24. Schools are also an important setting for influence. Jamie Oliver, the British TV chef, is leading the school food revolution in Britain. He said that “eating a healthy school meal is a great foundation for a kid’s education and future health”. We share the same vision. HPB has thus worked hard to change children’s eating habits and attitudes. Dr Lam Pin Min spoke about school meals. In Singapore, HPB has partnered with schools to incorporate guidelines on healthy eating and to limit student’s exposure to foods that are high in fat, salt and sugar. We are encouraged by the efforts schools have undertaken to translate this vision into reality. About 90% of our schools have adhered to HPB’s guidelines and achieved Healthy Eating Awards.
25. HPB has also partnered infant and child care centres and pre-schools to provide supportive environments. Through the Healthy Eating in Child Care Centres Programme, centres are provided with guidelines on offering healthy food and drinks to children. This is now included as one of the items in the licensing of child care centres.
26. On the supply side, culinary training workshops have been introduced for tuckshop vendors to raise their awareness of nutritional guidelines and healthy meal preparations. We are also working with the food suppliers to modify and introduce healthier food items in school tuckshops. You may know now that schools are not allowed to sell certain types of drinks that are sugary and gassy and not allowed to sell fried food more than once a week.
27. Aside from diet, we know that exercise is also important. Research has shown that exercise helps children to be more attentive and think better. I am happy that MOE has reviewed its physical education curriculum and increased physical activity time across the various educational levels.

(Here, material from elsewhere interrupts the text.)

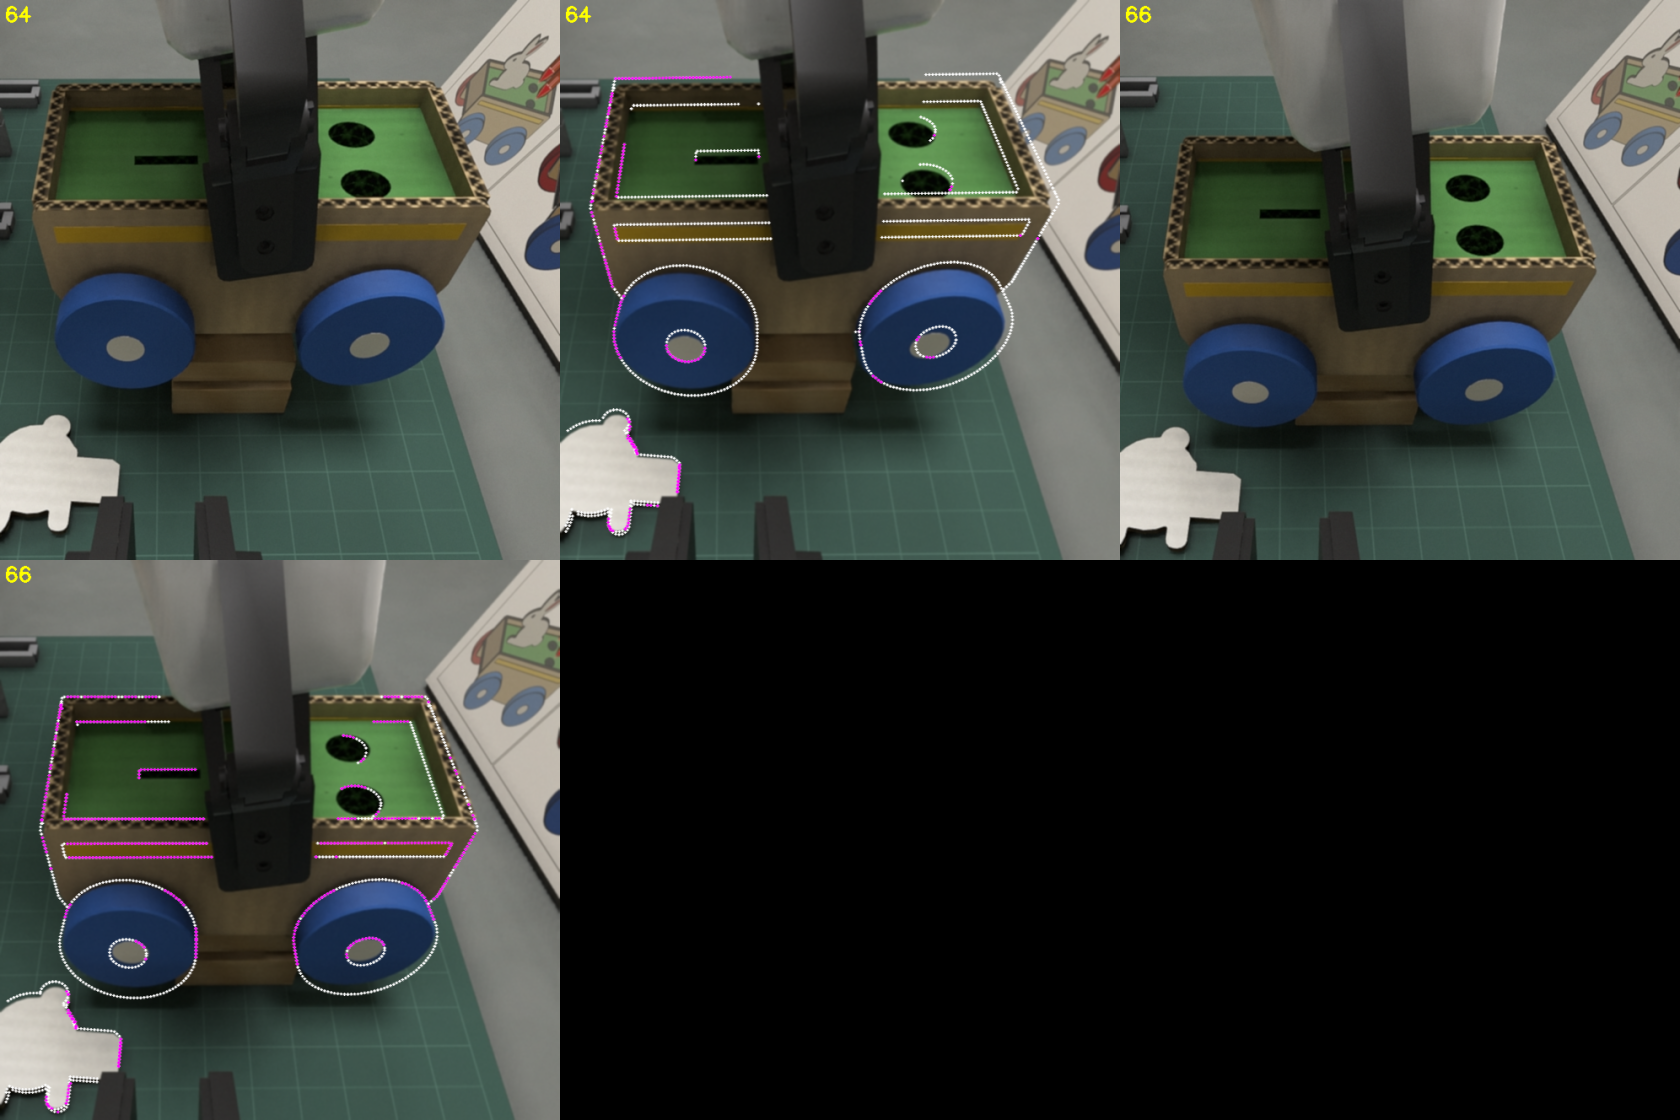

28. Apart from targeting school-going children, there is evidence that suggests that conditions in the womb and during early childhood can influence health later in life, including risk of obesity and chronic diseases. This is why HPB has expanded its target audience to include parents-to-be as well as parents of young children through the Healthy Origins and Firm Foundations programme. Here, HPB, in partnership with maternity and children’s hospitals, are developing resource packages for new mothers-to-be to provide them with tips on how to maintain healthy pregnancies and raise healthy children.
At Home and All About
29. We have spoken about changes that will be taking place across many physical sites in our communities. There is one development however that will place active health management right at the fingertips of Singaporeans, so that health promotion can be 24/7, anywhere and everywhere. Members already know about MOH’s development of the National Electronic Health Records (NEHR). While most of the NEHR will transform the way that hospitals work, one part that will directly impact you and I is the development of a personal health management platform. While this will take a couple of years to develop, we have already taken steps toward better personal health management like the HPB Diet Tracker i-Phone App. What we can look forward to are mobile applications built upon the platform that will support healthy behaviour and personal responsibility for health. In fact this is the way that many countries around the world are moving toward – telehealth and mobile apps for personal health management.
Conclusion
30. Getting healthy is a process, a journey of small steps. And if we go back to the blue zones, it is the simple things that make a difference – what we eat, whether we exercise, how much we sleep. We can all take small manageable steps in our everyday life. These small changes will lead to big improvements in our health. When these changes become a natural part of our routines, we would have formed our own personal blue zones. Let us journey together to live long and live well.